If I pre-load data in my web application's cache at startup to make pages load faster, is that an "artificial crutch"? Why/why not?
@atazhaia said in Fall Creators Update, or how to fuck up the OS from start to finish:
Also, I was just hit with the new Windows "feature" mentioned in the OP. Colleague came in and connected his laptop and started the boot and then went for coffee. And ofc he had a browser tab with YT open, so it would load behind the login screen and start playing the world's longest fucking ad.
Microsoft isn't responsible for Chrome/Firefox/whatever auto-loading YT pages or YT deciding to auto-play on page load. If the browser were Edge, you might have a point I guess.
@atazhaia said in Fall Creators Update, or how to fuck up the OS from start to finish:
Seriously, what inbred mongrel at Microsoft thought that feature would be a good idea ever? Fuck Microsoft and their ideas of "helpful" features. Is that yet another thing designed to make Windows look faster than it actually is?
Again, what are you thinking with the "look faster"? The user was already logged on, it was just locked. Unlocking is faster than logging in.

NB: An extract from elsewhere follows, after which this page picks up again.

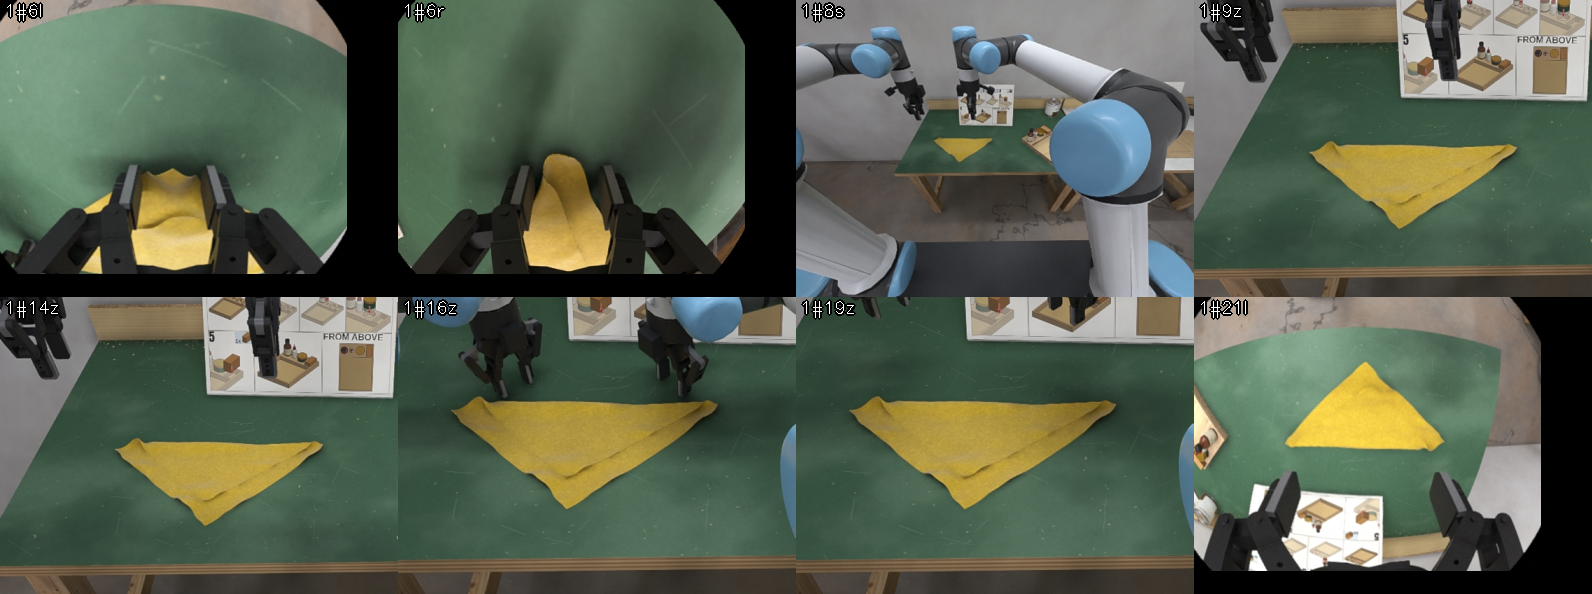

This isn't a "looks faster", this is an "is faster". There is no illusion; it's the exact same thing Fast User Switching did back in Windows XP. (Or did you bitch about that also?)
@atazhaia said in Fall Creators Update, or how to fuck up the OS from start to finish:
As the login tends to be very slow compared to the competition
Is it.
@atazhaia said in Fall Creators Update, or how to fuck up the OS from start to finish:
So, my message to Microsoft: Stop adding these crutches to give the illusion of your OS being fast and work on actually MAKING it fast. Sort the underlying issues instead of just painting over the cracks. And fire the team who keeps coming up with and implementing these misfeatures.
What exact underlying issues cause you to perceive logins as being slow (when they aren't, but I digress), and why do you think "pre-loading stuff" isn't an appropriate solution to the problem?